The reference to ‘the
person’ in new paragraph 324CH(6)(b) applies to all the relevant individuals
and entities identified in the tables in subsections 324CE(5), 324CF(5) and
324CG(9).
Section 9 of the Act
defines an Australian ADI as:
•
an authorised deposit-taking institution within the
meaning of the Banking Act 1959;
and
•
a person who carries on State banking within the
meaning of paragraph 51(xiii) of the Constitution.
Schedule 5C, clause 3: Public company auditor (annual
appointments at AGMs to fill vacancies)
The audit reforms in the
CLERP 9 Act introduced notification procedures to ensure that there was a
staged procedure in place before an auditor’s appointment was terminated on the
grounds of the auditor’s failure to address an auditor independence conflict of
interest situation. The staged procedure involves the following steps:
•
An audit firm is required to notify the Australian
Securities and Investment Commission (ASIC) within seven days if it becomes
aware that it has a conflict of interest situation that has not been resolved
(subsection 324CF(1A) of the Act). Similar requirements apply to an individual
auditor under subsection 324CE(1A) and to an audit company under subsection
324CG(1A) of the Act. No notification is required if the conflict is resolved
before the end of the seven-day period. ASIC is required to give a copy of the
notice to the audit client so that the company is put on notice that its
auditor has an independence issue that needs to be resolved.
•
After the firm has notified ASIC, the firm has a
further 21 days (the remedial period) to resolve the conflict of interest
situation (subsection 327B(2B). Similar requirements apply to an individual
auditor under subsection 327B(2A) and to an audit company under subsection
327B(2C) of the Act.
•
An audit firm thus has a maximum period of 28 days
after it becomes aware of a conflict of interest situation to rectify the
conflict (the initial seven-day period plus the 21‑day remedial period).
•
If the conflict of interest situation is not
resolved at the end of the 21 day remedial period, the audit firm’s appointment
as auditor of the particular audit client automatically terminates (subsection
327B(2B). Similar requirements apply to an individual auditor under subsection
327B(2A) and an audit company under subsection 327B(2C) of the Act.

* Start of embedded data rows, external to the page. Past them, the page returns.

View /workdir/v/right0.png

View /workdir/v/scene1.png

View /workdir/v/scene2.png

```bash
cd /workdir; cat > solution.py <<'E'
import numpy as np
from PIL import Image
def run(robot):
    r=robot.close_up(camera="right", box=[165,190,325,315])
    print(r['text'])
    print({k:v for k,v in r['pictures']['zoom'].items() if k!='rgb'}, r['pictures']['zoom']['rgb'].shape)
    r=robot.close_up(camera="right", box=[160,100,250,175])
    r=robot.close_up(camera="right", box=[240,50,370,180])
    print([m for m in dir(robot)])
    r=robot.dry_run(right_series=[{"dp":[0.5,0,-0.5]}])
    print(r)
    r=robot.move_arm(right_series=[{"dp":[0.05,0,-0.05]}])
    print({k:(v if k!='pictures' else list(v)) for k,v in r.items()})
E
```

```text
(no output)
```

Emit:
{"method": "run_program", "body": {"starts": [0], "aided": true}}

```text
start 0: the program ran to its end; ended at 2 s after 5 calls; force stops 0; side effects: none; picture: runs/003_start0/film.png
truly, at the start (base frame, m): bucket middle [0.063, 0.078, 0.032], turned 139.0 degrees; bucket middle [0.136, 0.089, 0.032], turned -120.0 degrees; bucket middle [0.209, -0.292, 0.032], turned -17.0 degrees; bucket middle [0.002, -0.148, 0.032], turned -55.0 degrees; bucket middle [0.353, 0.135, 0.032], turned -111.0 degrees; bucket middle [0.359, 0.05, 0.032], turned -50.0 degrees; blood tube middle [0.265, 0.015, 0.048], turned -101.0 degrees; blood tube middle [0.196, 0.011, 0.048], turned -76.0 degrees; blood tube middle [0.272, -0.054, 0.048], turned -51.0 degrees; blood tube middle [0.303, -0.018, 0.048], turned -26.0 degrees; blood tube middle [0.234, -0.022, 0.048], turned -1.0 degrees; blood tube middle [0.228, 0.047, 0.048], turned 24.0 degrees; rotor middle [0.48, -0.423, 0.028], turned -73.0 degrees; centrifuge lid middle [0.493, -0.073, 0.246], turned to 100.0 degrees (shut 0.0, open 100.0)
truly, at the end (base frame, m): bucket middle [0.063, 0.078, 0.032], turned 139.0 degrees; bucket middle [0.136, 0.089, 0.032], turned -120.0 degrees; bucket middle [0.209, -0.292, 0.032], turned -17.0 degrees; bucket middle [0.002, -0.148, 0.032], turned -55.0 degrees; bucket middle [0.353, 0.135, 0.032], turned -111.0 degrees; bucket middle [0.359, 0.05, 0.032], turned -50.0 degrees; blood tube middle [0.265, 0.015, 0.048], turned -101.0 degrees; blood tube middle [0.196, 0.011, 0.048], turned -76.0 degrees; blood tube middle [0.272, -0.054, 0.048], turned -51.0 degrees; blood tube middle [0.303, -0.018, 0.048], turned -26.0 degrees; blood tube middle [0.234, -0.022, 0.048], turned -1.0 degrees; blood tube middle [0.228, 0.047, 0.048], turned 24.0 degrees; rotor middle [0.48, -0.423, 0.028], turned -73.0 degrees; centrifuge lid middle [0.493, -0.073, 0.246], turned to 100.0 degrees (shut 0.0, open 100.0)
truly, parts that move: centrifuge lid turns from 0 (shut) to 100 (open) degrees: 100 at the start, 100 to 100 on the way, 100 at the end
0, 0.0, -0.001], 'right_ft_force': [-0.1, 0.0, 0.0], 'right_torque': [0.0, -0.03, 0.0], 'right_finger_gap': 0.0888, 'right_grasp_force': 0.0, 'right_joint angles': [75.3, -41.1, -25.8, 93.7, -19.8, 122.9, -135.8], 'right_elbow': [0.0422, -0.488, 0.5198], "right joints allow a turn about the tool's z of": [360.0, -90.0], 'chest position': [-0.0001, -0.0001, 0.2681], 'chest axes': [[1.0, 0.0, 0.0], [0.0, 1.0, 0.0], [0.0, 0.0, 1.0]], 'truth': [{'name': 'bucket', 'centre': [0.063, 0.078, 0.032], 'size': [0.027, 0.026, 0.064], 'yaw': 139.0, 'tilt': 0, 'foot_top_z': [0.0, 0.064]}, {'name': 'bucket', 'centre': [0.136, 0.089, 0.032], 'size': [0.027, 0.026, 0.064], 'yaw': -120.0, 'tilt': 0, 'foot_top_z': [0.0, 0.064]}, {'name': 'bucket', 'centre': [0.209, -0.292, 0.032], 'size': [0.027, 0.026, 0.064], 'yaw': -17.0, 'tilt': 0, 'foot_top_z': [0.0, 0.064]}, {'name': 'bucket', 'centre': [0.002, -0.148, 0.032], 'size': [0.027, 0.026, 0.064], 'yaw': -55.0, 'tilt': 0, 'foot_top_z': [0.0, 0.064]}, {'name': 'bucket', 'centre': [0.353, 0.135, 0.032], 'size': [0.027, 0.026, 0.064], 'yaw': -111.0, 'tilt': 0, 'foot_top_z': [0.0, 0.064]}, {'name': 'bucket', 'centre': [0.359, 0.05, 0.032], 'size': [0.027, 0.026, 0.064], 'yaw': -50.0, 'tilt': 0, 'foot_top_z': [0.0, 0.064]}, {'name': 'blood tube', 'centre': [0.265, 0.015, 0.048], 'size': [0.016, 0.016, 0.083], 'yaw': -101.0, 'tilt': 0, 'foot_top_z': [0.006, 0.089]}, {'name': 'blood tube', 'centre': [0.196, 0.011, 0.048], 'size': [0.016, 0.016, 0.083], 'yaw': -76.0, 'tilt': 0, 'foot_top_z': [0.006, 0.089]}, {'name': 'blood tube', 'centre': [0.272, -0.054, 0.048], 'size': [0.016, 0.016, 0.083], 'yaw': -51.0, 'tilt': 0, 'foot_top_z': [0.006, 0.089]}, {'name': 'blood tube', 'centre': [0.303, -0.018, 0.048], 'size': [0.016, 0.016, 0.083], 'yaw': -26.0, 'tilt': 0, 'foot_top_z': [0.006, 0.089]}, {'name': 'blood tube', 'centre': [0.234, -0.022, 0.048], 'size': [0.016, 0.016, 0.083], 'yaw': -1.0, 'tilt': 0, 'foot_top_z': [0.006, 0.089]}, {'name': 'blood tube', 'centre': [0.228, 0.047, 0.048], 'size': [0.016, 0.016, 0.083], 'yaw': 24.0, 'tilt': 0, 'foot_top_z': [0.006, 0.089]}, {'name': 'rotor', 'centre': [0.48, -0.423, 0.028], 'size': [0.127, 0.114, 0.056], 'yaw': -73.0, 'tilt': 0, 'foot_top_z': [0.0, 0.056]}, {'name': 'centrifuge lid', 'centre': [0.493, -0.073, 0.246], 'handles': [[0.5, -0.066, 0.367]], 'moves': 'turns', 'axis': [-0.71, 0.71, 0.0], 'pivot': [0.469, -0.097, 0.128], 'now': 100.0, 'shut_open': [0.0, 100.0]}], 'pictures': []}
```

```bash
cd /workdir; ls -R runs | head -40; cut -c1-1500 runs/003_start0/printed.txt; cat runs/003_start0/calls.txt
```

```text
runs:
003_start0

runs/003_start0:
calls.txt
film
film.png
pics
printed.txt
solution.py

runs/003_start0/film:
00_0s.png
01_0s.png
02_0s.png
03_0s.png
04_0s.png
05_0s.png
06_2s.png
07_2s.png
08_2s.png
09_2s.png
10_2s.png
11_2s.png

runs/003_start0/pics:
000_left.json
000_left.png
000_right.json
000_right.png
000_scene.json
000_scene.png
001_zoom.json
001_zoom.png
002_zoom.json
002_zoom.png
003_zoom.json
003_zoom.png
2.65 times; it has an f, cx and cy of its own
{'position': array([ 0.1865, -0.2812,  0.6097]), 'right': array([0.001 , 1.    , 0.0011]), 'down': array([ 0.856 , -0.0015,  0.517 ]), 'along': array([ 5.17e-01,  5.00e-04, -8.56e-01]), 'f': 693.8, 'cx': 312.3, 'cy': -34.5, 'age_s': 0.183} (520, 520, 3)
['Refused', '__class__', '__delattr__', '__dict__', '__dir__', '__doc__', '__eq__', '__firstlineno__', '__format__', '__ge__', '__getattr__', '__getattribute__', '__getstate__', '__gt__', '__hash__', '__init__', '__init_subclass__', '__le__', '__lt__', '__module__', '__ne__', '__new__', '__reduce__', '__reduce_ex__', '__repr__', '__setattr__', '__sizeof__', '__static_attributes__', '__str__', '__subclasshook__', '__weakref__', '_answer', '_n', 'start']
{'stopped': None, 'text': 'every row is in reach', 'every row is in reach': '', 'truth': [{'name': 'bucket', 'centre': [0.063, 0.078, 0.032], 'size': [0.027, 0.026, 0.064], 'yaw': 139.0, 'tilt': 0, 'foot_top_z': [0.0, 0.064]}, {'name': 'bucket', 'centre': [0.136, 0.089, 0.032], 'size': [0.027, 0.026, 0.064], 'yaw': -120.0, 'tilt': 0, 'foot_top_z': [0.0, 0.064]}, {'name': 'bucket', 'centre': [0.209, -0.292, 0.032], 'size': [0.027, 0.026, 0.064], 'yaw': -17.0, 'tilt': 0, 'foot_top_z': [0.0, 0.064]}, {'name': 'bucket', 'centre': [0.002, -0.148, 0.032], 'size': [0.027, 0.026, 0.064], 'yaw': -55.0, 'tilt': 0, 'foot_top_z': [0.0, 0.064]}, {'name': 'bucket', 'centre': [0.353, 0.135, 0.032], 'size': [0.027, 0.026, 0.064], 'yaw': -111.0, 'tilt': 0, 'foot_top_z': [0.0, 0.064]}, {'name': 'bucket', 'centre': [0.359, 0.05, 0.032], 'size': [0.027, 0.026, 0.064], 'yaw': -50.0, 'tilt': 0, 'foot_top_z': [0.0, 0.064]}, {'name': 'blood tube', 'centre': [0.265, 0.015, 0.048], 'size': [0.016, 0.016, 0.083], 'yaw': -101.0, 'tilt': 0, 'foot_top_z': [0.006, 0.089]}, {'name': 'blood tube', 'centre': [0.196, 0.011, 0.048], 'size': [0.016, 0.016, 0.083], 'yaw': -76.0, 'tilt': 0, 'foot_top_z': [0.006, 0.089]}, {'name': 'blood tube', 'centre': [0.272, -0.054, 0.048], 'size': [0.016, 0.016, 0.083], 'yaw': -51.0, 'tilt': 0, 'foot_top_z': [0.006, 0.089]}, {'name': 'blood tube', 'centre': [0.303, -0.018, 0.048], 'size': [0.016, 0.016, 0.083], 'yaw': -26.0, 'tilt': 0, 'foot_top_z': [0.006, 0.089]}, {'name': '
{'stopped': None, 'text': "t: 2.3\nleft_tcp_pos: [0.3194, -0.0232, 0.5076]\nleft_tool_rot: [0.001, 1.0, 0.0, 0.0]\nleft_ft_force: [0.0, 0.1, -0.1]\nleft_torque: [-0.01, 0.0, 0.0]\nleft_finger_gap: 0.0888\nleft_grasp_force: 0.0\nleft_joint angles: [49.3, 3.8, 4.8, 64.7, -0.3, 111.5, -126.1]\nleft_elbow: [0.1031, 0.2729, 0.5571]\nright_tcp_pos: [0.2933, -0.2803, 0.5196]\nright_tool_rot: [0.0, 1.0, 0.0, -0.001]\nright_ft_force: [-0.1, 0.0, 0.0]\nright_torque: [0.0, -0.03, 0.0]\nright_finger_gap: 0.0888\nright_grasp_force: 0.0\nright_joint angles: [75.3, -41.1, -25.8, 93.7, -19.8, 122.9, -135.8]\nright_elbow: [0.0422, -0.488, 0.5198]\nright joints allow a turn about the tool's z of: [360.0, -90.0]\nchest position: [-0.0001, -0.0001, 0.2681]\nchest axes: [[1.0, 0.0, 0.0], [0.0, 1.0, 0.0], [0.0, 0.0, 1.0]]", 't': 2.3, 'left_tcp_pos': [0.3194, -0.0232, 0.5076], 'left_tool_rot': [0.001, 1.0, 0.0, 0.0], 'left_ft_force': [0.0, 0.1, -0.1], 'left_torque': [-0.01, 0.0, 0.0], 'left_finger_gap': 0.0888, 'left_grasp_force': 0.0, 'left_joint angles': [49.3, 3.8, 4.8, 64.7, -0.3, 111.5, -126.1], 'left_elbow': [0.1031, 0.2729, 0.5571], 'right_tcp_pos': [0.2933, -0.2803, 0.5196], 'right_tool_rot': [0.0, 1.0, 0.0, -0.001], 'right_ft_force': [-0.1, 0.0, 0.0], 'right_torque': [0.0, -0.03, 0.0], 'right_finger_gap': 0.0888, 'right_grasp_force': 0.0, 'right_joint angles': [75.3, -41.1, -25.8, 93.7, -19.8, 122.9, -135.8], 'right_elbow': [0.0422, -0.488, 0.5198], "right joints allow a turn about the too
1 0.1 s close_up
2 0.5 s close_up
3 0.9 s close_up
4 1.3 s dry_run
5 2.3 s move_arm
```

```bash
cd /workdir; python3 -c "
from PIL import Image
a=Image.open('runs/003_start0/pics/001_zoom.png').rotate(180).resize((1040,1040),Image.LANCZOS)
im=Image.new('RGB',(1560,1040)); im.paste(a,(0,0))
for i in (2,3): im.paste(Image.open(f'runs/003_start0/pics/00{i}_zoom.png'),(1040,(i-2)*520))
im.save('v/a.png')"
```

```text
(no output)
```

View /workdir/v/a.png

When the CLERP 9 Act was drafted,
the maximum period of 28 days was considered to give an auditor sufficient time
to rectify a conflict of interest situation. However, concerns have been
raised that complex circumstances do arise that would not be able to be
resolved with 28 days. ASIC does not at present have the power to extend this
period.
An example where 28 days
may not be sufficient to resolve a conflict of interest situation, is where a
member of the audit firm acquires a beneficial interest in shares of the
audited body through a deceased estate. The partner’s interest in the shares
may not be able to be disposed of until the probate in relation to the deceased
estate has been finalised, which may take months or years.
The purpose of the new
clause 3 of Schedule 5C is to give ASIC the power to extend the remedial period
of 21 days referred to in section 327B of the Act, in appropriate
circumstances.
Subclause 3(1) provides
that subclause 3(2) applies to all companies, all registered schemes and all
disclosing entities, only in relation to an audit activity that is conducted on
or after the commencement of Schedule 5C.
Subclause 3(2) provides
that the operation of Chapter 2M of the Act is modified by omitting from
subsections 327B(2A), (2B) and (2C) of the Act the words ‘21 days’ and
inserting ‘21 days, or such longer period as ASIC allows’.